Call it the “take this job and shove it” defense. In March 2006, when a worker at Brooklyn Center Motors was told by his lot supervisor that the sales supervisor wanted him to pick up litter around the lot, he responded with a very specific (and anatomically challenging) request of his own. The worker, Douglas Williams, was fired for insubordination, and his subsequent claim for unemployment insurance benefits was rejected by the state.
Fifteen months later, a three-judge Court of Appeals panel overturned the decision by Unemployment Insurance Minnesota (UIMN), the state organization that dictates who gets such benefits. The court ruled that because the outburst “constituted a single incident” and didn’t have “a significant adverse impact on the employer,” Williams should receive a relatively rare reversal of a UIMN decision.

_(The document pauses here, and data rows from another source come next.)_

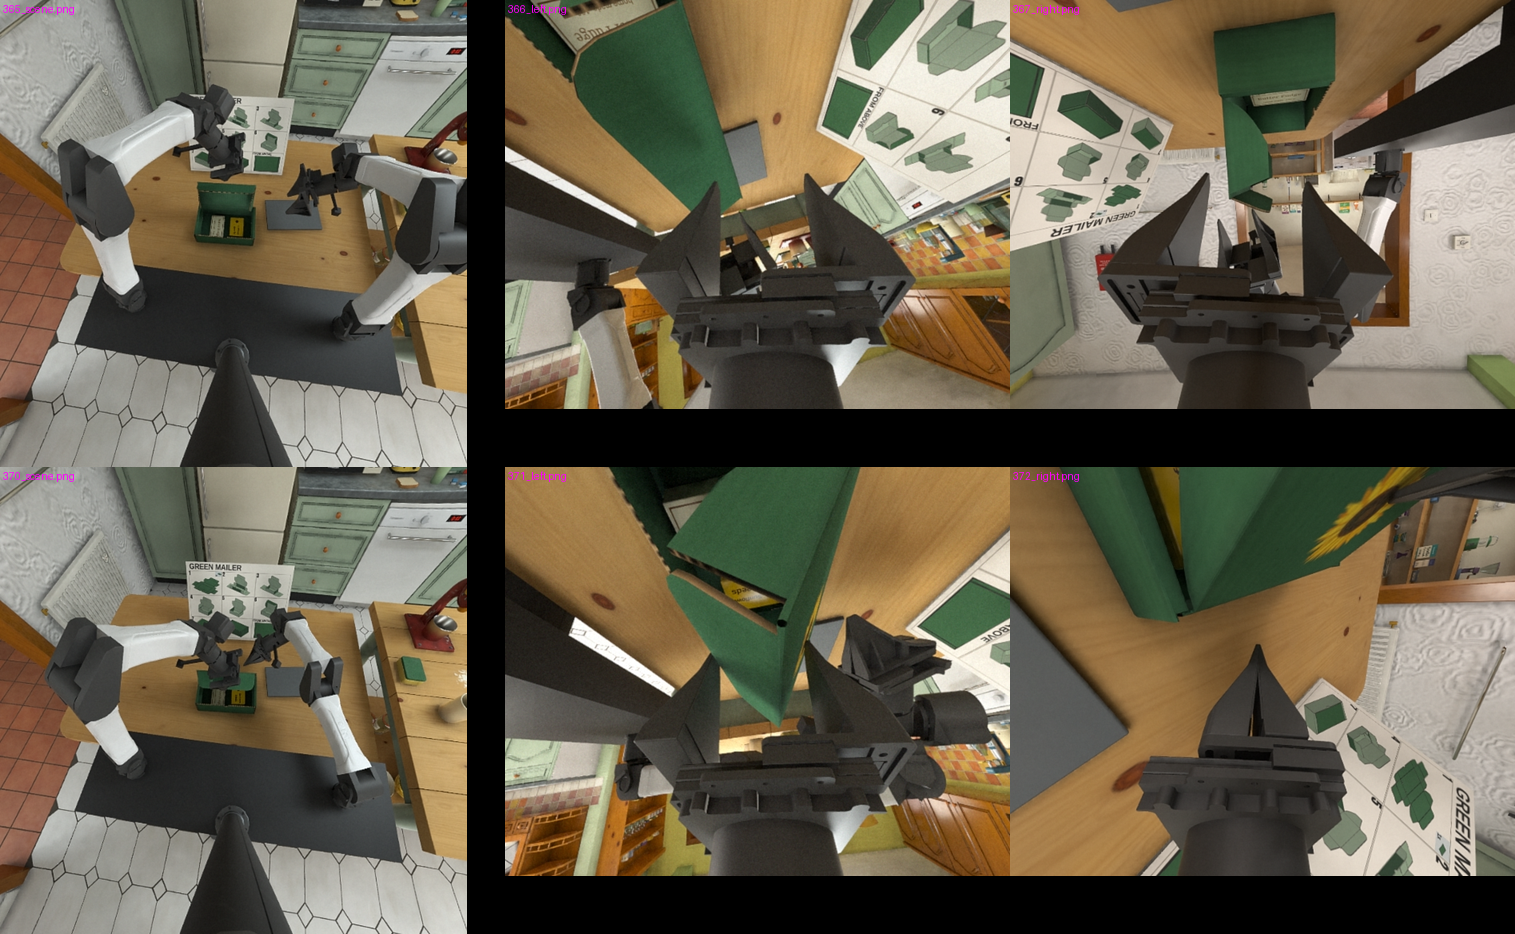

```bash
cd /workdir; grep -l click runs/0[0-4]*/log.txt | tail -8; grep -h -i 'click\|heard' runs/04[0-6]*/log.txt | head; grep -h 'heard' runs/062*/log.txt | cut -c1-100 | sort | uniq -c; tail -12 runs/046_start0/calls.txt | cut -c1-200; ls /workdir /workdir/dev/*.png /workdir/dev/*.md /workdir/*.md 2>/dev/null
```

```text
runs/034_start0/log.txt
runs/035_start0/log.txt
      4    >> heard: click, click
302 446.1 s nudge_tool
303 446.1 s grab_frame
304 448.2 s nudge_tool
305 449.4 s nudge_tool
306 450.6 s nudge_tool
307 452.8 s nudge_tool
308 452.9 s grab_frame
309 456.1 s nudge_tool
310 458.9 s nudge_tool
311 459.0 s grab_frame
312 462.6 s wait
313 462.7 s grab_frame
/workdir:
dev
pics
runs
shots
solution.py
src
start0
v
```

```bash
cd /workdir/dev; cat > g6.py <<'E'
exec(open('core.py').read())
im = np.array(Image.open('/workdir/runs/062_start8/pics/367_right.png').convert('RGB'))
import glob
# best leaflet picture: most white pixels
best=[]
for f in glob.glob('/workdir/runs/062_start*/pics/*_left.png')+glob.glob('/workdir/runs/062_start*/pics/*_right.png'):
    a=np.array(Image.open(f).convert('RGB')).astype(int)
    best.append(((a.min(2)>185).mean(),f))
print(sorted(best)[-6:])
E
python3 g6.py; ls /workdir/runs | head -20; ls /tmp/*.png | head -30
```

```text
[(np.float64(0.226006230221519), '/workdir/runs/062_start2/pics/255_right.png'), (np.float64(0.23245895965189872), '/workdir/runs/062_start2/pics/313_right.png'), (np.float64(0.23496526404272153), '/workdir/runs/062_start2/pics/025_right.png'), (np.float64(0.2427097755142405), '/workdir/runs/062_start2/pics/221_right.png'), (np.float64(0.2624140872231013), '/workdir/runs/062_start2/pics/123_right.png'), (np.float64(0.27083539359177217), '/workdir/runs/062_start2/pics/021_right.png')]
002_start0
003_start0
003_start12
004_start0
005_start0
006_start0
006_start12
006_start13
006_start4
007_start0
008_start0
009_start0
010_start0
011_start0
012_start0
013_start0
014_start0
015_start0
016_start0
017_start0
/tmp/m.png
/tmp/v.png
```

We’ve all been tempted to fly off the handle at work, but most of us manage to hold our tongues when we’re stressed out or get what seems like an unreasonable order. So on one hand, it’s a little distressing to see someone get rewarded for losing his temper. On the other hand, it’s hard not to cheer at least a little for someone who told off the boss and got away with it.
Williams is now employed as a courier. If I were his boss, it would be tempting to send him on a frantic cross-metro rush-hour delivery run, just to see how he’d react.